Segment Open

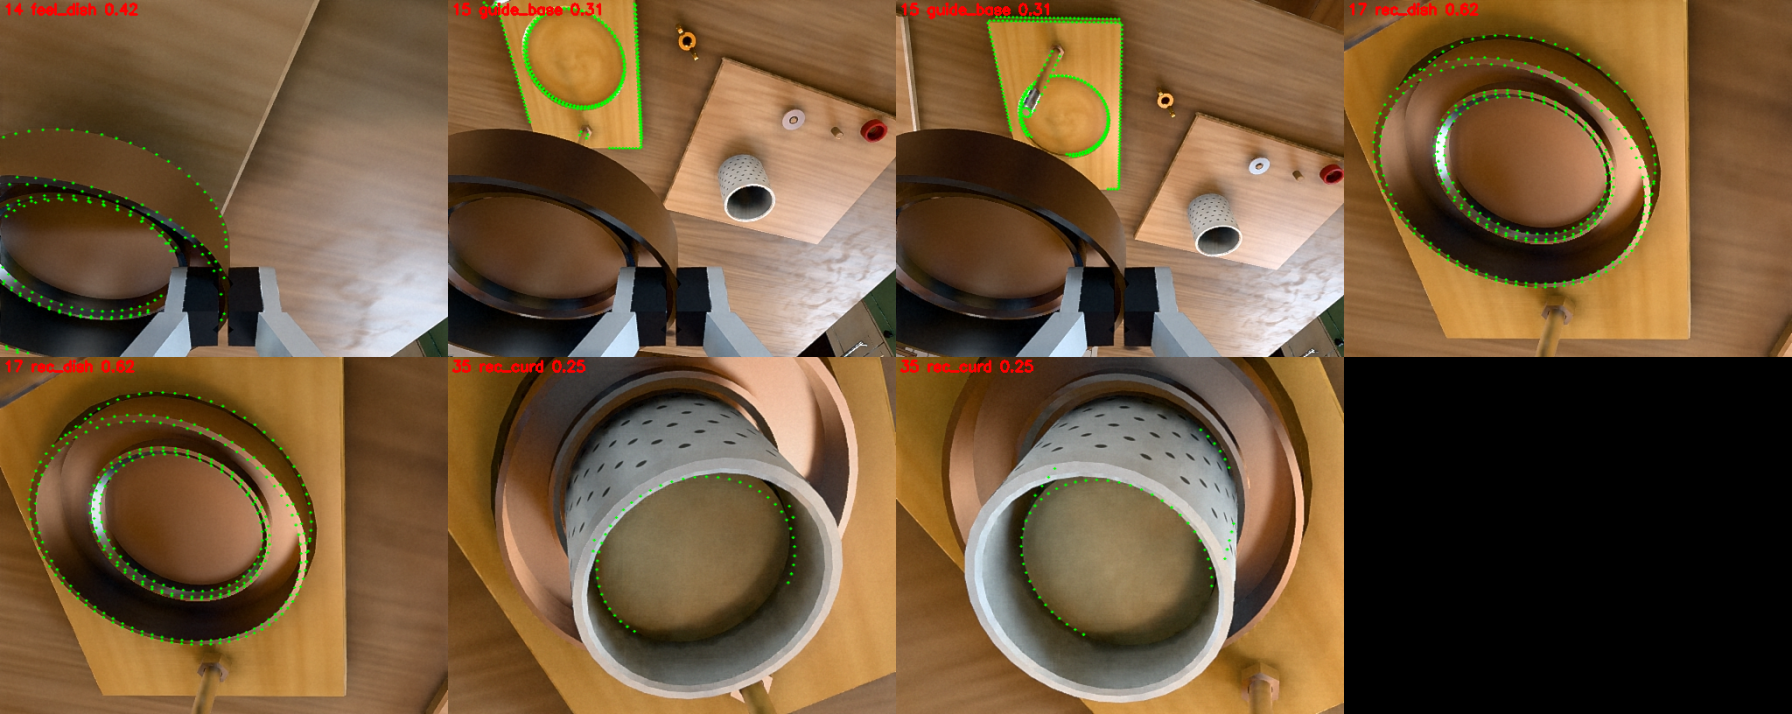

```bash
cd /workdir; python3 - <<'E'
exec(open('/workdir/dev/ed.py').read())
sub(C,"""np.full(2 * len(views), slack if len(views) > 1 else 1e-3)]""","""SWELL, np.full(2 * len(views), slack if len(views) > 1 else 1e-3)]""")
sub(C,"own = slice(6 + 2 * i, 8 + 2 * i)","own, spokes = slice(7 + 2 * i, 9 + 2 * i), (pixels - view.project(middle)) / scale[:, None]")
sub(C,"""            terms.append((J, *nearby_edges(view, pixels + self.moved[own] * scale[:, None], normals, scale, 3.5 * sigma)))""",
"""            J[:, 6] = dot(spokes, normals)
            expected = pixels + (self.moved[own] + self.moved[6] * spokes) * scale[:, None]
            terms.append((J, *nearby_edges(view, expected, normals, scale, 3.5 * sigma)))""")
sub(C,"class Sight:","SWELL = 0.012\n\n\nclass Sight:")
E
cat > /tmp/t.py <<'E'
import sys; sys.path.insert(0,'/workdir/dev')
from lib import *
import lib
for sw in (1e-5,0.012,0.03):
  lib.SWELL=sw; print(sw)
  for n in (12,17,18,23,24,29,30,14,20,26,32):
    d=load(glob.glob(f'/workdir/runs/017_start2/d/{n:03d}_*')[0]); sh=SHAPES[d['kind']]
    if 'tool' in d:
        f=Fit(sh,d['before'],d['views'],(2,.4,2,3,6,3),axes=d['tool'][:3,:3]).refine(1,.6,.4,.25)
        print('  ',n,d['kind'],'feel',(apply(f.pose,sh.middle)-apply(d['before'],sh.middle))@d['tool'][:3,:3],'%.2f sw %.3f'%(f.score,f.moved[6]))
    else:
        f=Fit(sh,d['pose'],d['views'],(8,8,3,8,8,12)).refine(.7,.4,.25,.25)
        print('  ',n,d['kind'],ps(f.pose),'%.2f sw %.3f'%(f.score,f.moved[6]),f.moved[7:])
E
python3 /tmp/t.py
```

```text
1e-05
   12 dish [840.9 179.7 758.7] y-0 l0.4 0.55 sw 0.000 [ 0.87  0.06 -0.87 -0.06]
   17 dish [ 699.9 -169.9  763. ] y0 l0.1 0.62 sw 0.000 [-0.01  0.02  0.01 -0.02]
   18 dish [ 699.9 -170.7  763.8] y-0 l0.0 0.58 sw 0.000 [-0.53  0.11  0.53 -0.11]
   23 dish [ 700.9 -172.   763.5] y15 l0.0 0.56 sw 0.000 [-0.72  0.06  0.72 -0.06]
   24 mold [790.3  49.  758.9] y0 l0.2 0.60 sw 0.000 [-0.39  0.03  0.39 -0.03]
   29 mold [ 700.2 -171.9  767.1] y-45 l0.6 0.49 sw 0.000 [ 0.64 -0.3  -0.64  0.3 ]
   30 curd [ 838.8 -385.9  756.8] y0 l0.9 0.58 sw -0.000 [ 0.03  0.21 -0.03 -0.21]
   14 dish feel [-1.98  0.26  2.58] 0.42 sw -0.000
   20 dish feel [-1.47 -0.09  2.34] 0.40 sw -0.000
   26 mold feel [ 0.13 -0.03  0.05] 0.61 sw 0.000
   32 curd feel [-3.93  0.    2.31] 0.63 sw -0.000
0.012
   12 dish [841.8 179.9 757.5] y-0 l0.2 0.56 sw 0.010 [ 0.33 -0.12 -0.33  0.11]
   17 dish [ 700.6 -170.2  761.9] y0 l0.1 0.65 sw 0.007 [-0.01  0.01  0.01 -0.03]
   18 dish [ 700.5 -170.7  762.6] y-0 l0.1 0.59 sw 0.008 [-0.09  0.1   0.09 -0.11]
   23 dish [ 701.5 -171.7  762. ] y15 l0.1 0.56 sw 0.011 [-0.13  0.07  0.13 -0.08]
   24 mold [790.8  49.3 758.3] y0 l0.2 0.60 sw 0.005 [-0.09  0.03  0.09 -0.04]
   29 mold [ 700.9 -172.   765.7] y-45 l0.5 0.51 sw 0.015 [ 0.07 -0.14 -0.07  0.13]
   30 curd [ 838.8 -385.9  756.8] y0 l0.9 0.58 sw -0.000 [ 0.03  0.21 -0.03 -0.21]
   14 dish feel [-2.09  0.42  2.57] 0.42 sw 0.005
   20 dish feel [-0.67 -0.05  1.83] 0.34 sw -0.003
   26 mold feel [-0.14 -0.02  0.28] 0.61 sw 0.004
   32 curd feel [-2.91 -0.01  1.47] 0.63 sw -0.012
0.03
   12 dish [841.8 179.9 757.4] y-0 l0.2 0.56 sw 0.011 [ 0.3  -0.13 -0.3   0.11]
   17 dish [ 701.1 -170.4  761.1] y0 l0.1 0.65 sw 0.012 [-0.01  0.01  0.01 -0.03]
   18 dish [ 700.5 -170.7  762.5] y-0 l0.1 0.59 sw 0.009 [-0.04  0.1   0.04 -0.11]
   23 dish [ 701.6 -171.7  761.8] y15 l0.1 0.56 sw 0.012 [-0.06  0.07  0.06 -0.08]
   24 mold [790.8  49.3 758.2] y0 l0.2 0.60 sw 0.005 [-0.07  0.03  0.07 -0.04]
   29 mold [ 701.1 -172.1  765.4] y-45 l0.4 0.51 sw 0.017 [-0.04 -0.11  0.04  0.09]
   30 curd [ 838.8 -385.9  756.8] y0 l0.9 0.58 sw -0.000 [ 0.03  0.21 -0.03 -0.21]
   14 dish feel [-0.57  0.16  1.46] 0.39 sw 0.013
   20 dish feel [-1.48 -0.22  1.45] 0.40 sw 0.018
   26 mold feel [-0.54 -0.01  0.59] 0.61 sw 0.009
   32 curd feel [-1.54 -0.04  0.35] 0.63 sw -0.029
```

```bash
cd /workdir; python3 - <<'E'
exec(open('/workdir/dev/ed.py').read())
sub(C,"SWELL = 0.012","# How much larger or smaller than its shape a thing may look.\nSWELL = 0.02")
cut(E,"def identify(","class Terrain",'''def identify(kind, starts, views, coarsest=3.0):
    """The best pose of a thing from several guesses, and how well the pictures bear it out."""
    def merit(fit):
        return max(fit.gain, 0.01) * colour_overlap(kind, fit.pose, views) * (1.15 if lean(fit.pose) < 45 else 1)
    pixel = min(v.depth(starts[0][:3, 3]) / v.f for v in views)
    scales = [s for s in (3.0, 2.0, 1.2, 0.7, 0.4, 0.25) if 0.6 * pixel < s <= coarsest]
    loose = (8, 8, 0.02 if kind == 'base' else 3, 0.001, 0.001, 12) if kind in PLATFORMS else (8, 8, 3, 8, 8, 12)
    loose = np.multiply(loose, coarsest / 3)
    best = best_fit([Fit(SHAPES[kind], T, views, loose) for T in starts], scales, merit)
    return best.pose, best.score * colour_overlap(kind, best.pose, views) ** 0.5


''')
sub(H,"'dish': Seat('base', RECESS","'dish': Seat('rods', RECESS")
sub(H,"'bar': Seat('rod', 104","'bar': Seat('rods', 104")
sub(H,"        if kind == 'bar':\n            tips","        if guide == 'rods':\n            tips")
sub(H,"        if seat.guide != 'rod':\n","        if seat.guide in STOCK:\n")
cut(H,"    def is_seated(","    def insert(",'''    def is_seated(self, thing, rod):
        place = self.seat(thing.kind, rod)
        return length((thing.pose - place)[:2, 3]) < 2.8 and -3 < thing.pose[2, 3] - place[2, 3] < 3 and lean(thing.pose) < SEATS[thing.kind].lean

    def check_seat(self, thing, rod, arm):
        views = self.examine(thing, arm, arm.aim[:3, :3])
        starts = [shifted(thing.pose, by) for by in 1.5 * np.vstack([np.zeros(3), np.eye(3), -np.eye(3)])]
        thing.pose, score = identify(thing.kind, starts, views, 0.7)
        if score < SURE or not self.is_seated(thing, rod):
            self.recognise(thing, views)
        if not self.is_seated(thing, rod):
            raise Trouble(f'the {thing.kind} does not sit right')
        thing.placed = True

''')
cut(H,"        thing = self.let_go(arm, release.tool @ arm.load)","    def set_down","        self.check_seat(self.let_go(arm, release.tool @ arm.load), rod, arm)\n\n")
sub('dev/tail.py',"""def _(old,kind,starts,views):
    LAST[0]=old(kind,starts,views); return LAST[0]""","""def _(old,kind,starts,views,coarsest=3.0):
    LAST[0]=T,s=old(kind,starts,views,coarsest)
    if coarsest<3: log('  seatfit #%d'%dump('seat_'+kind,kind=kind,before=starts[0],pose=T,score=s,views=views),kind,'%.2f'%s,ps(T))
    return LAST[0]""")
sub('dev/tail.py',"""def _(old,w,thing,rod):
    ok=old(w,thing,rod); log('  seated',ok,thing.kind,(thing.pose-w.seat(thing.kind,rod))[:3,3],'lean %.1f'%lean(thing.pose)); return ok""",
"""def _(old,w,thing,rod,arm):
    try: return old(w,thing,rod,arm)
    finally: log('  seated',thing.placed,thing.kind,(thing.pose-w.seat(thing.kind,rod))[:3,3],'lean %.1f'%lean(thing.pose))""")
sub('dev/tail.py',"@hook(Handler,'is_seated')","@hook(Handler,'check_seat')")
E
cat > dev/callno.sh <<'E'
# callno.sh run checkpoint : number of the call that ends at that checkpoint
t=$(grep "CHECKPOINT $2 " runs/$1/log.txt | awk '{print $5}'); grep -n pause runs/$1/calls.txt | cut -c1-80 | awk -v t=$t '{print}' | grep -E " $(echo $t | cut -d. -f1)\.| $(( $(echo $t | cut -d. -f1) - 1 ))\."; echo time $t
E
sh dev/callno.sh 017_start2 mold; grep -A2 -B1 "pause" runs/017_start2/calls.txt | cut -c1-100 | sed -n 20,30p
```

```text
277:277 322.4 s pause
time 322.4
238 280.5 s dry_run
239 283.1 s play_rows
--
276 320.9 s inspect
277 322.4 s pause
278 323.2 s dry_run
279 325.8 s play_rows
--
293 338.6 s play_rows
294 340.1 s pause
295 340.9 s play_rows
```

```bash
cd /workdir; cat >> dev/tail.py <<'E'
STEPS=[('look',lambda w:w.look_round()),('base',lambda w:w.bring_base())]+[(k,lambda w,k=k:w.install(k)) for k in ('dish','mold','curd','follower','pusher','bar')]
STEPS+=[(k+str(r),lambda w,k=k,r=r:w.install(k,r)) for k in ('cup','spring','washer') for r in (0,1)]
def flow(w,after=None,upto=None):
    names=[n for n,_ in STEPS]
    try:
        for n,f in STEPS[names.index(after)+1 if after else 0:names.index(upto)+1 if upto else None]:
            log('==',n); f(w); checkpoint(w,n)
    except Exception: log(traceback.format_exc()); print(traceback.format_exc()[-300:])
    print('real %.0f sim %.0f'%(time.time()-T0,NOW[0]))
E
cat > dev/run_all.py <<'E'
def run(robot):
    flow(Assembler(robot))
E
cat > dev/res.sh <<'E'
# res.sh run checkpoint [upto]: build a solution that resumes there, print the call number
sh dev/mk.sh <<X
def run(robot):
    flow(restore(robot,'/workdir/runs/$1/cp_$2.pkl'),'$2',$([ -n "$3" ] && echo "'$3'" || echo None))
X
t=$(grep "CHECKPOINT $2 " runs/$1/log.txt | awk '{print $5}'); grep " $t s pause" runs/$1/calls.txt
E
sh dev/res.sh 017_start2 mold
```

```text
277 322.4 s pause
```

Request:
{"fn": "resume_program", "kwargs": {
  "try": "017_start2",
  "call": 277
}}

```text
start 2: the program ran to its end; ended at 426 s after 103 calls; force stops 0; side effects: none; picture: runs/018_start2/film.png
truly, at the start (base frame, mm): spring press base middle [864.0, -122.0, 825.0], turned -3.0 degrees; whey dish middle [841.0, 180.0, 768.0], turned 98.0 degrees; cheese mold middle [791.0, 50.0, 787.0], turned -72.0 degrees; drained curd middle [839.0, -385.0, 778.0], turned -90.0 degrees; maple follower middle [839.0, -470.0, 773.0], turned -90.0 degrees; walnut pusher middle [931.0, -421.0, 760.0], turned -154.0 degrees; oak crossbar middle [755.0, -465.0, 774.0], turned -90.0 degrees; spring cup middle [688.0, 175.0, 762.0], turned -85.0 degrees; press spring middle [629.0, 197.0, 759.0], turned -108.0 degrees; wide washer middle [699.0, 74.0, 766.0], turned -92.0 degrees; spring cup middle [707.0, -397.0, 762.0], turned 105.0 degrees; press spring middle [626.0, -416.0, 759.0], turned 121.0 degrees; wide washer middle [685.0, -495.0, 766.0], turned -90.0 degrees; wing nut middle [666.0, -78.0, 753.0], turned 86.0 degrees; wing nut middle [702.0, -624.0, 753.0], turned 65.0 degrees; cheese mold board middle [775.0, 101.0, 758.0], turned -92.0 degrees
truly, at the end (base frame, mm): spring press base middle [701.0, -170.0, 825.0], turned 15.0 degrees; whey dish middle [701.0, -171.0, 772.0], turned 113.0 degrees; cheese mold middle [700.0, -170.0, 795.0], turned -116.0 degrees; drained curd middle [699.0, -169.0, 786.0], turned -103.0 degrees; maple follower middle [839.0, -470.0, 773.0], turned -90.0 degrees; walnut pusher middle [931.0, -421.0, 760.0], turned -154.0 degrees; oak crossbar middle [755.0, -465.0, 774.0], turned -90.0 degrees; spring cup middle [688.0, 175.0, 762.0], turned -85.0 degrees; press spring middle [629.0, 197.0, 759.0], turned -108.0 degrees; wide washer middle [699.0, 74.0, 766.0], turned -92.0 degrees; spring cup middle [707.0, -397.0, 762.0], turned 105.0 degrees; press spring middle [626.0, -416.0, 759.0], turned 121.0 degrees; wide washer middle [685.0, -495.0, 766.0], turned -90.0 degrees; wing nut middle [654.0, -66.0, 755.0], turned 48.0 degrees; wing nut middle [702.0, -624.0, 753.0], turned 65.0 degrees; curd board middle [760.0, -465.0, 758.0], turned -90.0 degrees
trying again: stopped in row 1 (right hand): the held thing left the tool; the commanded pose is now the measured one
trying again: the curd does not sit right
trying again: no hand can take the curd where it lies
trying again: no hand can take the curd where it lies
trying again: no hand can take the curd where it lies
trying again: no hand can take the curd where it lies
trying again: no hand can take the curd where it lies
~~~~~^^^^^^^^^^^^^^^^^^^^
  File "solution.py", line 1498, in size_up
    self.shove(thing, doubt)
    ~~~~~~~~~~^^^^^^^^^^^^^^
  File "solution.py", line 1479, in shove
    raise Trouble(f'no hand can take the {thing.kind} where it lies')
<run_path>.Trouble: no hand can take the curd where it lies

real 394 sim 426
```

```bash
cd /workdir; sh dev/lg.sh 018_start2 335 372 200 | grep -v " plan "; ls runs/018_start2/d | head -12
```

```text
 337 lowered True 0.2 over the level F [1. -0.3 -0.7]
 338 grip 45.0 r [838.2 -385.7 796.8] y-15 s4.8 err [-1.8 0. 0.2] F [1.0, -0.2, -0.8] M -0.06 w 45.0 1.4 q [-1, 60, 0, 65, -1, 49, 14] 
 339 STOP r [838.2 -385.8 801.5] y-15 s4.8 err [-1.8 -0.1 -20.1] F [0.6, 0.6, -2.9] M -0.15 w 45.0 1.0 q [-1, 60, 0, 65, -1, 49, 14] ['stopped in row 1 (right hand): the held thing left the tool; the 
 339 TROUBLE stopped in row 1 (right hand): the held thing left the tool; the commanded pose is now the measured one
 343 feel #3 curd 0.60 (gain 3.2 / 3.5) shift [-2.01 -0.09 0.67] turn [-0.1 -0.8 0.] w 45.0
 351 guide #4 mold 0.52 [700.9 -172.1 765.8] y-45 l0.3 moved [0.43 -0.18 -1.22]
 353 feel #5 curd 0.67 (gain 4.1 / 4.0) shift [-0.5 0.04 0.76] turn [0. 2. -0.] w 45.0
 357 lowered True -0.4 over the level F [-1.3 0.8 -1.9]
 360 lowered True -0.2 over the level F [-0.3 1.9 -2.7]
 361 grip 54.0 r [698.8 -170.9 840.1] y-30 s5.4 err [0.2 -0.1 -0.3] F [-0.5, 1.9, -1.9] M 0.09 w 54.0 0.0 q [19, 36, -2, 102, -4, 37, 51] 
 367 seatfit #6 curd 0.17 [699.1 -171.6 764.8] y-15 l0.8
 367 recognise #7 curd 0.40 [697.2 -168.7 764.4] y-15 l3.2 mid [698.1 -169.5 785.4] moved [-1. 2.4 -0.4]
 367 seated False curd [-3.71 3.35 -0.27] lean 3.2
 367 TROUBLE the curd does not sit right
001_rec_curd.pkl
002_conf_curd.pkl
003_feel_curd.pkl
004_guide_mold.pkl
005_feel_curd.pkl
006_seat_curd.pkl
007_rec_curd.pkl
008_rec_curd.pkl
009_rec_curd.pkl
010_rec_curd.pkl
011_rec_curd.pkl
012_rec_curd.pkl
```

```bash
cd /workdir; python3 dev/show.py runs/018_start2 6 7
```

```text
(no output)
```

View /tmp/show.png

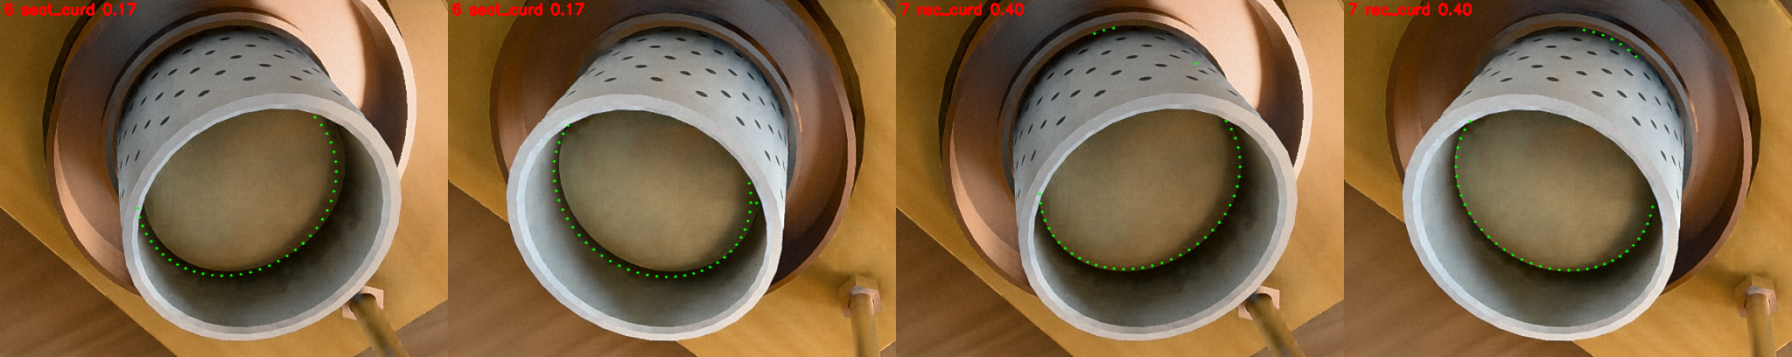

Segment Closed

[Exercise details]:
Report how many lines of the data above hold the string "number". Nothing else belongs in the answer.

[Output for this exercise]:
2